Current Injection Provokes Rapid Expansion of the Guard Cell Cytosolic Volume and Triggers Ca(2+) Signals.

机构信息

Molecular Plant Physiology and Biophysics, Julius-von-Sachs Institute for Biosciences, Biocenter, Würzburg University, Julius-von-Sachs-Platz 2, 97082 Würzburg, Germany.

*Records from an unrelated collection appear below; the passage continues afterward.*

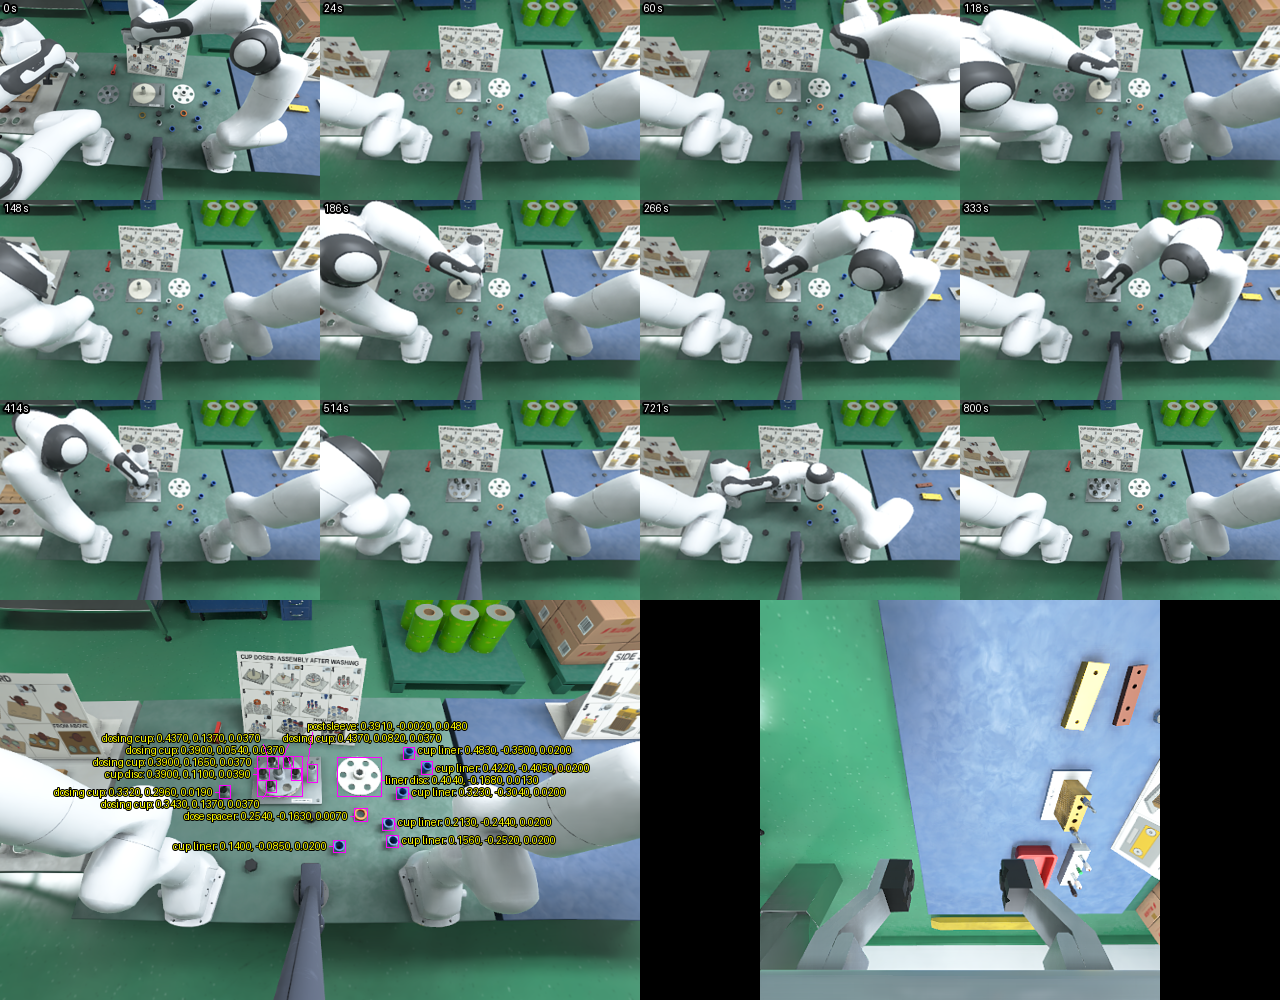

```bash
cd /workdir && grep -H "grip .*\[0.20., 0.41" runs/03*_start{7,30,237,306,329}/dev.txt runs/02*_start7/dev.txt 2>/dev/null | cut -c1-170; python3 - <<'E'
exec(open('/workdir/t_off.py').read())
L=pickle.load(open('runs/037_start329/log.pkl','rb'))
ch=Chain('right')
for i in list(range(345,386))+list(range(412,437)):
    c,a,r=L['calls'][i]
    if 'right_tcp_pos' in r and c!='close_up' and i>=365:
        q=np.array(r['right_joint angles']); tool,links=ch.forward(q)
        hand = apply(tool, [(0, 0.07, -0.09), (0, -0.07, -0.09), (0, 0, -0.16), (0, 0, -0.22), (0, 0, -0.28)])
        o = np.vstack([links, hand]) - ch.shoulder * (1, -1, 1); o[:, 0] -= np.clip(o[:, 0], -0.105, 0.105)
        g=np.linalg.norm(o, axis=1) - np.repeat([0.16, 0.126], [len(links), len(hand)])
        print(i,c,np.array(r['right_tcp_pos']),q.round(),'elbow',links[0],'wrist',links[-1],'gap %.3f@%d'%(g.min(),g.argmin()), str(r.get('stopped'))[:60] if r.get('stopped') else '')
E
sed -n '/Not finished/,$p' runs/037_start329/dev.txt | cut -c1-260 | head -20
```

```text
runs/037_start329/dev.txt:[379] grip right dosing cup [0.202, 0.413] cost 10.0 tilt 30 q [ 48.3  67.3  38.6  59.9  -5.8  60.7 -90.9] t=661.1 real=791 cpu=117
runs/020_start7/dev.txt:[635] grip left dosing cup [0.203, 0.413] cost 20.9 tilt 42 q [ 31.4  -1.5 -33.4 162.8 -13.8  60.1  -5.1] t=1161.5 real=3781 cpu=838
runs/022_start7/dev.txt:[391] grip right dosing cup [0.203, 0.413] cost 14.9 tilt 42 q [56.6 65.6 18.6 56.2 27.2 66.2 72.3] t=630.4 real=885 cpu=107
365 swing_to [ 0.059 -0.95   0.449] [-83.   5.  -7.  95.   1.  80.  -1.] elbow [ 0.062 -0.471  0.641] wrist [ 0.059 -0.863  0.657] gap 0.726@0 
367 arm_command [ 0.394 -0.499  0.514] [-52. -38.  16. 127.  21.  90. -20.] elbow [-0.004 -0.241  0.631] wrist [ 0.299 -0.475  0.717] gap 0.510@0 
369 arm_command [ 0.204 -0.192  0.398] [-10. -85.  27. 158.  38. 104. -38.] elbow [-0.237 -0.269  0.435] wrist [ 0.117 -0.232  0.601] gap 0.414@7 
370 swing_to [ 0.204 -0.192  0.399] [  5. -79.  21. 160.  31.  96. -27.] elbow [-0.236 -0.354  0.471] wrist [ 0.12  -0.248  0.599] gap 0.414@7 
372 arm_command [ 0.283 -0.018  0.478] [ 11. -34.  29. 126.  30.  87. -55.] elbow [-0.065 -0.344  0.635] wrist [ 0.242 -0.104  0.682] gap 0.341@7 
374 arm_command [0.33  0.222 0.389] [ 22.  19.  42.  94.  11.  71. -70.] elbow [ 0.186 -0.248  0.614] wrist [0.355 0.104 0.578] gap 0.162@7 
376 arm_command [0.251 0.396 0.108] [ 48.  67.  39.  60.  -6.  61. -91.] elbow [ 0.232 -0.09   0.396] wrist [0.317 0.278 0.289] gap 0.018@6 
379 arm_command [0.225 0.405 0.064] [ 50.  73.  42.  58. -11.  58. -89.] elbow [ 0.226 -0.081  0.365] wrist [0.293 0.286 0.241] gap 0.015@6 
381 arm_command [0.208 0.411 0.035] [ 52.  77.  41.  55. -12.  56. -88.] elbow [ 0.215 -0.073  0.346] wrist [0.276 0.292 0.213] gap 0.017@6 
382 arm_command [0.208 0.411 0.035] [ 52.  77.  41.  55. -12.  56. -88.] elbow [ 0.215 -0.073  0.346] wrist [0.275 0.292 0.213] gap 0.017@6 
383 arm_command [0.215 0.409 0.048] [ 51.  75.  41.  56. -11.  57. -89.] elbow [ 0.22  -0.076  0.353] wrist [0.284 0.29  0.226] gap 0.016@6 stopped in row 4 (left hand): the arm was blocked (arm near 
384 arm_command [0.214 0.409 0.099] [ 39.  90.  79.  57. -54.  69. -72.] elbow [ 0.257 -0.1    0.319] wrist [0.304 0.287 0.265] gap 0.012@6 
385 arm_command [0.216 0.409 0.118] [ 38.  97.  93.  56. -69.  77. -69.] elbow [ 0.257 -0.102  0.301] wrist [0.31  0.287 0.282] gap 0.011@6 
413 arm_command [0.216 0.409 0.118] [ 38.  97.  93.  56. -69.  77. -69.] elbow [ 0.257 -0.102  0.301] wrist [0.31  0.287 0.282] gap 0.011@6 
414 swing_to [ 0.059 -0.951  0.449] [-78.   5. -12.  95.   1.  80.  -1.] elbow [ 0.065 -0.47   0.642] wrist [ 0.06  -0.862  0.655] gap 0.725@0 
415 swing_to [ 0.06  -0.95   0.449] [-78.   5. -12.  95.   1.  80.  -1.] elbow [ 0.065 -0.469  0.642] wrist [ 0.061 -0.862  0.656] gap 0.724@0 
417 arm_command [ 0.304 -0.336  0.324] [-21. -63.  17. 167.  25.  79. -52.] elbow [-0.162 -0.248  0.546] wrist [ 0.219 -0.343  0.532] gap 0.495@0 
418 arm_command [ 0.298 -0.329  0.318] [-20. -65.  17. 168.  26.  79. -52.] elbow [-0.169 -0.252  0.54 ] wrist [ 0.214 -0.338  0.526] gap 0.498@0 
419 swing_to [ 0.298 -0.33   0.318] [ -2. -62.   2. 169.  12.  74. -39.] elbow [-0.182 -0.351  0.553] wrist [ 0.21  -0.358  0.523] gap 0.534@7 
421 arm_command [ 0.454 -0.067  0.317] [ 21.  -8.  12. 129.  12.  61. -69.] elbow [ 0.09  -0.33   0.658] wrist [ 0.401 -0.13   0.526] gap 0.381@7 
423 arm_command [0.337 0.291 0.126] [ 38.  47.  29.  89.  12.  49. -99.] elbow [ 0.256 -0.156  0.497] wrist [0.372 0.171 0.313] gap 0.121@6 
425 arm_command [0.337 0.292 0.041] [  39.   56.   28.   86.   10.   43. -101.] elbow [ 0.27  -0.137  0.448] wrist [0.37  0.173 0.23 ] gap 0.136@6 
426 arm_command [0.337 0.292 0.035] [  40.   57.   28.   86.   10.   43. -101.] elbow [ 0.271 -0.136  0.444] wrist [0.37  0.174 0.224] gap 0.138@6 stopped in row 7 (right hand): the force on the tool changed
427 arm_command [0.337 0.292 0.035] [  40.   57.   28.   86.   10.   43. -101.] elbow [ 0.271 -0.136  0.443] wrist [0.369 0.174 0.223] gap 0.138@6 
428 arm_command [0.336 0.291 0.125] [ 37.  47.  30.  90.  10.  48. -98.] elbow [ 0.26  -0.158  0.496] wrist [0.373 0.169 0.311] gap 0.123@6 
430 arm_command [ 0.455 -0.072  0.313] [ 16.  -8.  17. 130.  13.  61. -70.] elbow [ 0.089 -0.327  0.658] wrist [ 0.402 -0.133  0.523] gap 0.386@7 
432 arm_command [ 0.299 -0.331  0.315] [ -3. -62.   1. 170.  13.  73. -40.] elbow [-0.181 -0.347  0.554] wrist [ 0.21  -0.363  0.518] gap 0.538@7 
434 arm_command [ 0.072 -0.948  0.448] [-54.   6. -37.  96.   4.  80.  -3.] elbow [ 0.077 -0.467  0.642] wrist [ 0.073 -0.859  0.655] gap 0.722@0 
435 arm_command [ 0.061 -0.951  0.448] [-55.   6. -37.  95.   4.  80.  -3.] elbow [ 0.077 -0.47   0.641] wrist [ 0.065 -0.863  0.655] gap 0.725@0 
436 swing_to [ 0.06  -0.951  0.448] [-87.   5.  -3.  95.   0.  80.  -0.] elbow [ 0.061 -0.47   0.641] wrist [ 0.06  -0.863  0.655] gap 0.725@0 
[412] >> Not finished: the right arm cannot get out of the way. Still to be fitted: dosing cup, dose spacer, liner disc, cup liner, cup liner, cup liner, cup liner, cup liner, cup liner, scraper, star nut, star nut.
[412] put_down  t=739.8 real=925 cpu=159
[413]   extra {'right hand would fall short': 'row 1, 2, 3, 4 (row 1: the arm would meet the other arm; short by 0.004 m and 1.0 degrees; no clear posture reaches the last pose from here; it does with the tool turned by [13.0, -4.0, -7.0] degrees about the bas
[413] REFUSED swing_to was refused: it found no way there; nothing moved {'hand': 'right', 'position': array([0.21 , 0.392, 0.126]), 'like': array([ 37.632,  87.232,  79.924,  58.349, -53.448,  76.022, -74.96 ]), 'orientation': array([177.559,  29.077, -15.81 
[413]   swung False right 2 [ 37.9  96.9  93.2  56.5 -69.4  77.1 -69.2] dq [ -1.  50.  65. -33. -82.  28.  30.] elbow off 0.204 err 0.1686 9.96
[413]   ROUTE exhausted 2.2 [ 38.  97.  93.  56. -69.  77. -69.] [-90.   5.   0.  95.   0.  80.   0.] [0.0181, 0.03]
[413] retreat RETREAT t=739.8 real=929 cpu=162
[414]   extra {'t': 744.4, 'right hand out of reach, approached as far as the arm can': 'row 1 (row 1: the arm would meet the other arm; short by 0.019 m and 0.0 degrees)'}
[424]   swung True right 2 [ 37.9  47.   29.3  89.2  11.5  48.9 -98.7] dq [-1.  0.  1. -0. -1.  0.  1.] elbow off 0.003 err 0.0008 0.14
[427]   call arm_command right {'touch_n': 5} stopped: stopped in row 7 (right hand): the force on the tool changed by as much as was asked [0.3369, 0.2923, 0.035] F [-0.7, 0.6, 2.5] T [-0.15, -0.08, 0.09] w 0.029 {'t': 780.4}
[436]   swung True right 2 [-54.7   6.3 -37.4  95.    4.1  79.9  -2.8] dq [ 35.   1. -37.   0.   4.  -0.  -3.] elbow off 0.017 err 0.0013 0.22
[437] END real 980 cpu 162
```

Molecular Plant Physiology and Biophysics, Julius-von-Sachs Institute for Biosciences, Biocenter, Würzburg University, Julius-von-Sachs-Platz 2, 97082 Würzburg, Germany.

出版信息

Mol Plant. 2016 Mar 7;9(3):471-480. doi: 10.1016/j.molp.2016.02.004. Epub 2016 Feb 20.

Abstract

High-resolution microscopy opens the door for detailed single-cell studies with fluorescent reporter dyes and proteins. We used a confocal spinning disc microscope to monitor fluorescent dyes and the fluorescent protein Venus in tobacco and Arabidopsis guard cells. Multi-barreled microelectrodes were used to inject dyes and apply voltage pulses, which provoke transient rises in the cytosolic Ca(2+) level. Voltage pulses also caused changes in the distribution of Lucifer Yellow and Venus, which pointed to a reversible increase of guard cell cytosolic volume. The dynamic cytosolic volume changes turned out to be provoked by current injection of ions. A reduction of the clamp current, by blocking K(+) uptake channels with Cs(+), strongly suppressed the cytosolic volume changes. Cs(+) not only inhibited the expansion of the cytosol, but also inhibited hyperpolarization-induced elevations of the cytosolic Ca(2+) concentration. A complete loss of voltage-induced Ca(2+) signals occurred when Ca(2+)-permeable plasma membrane channels were simultaneously blocked with La(3+). This shows that two mechanisms cause hyperpolarization-induced elevation of the cytosolic Ca(2+)-concentration: (i) activation of voltage-dependent Ca(2+)-permeable channels, (ii) osmotically induced expansion of the cytosol, which leads to a release of Ca(2+) from intracellular stores.

摘要

高分辨率显微镜为使用荧光报告染料和蛋白质进行详细的单细胞研究打开了大门。我们使用共聚焦旋转盘显微镜监测烟草和拟南芥保卫细胞中的荧光染料和荧光蛋白 Venus。多通道微电极用于注射染料和施加电压脉冲,这会引起细胞质 Ca(2+)水平的瞬时升高。电压脉冲还导致 Lucifer Yellow 和 Venus 的分布发生变化,这表明保卫细胞细胞质体积可发生可逆增加。动态细胞质体积变化是由离子电流注入引起的。通过 Cs(+)阻断 K(+)摄取通道来减少箝位电流,强烈抑制了细胞质体积变化。Cs(+)不仅抑制了细胞质的扩张,还抑制了超极化诱导的细胞质 Ca(2+)浓度升高。当同时用 La(3+)阻断可透过 Ca(2+)的质膜通道时,电压诱导的 Ca(2+)信号完全丧失。这表明两种机制导致超极化诱导的细胞质 Ca(2+)浓度升高:(i) 激活电压依赖性 Ca(2+)通透通道,(ii) 渗透压诱导的细胞质扩张,导致细胞内储存的 Ca(2+)释放。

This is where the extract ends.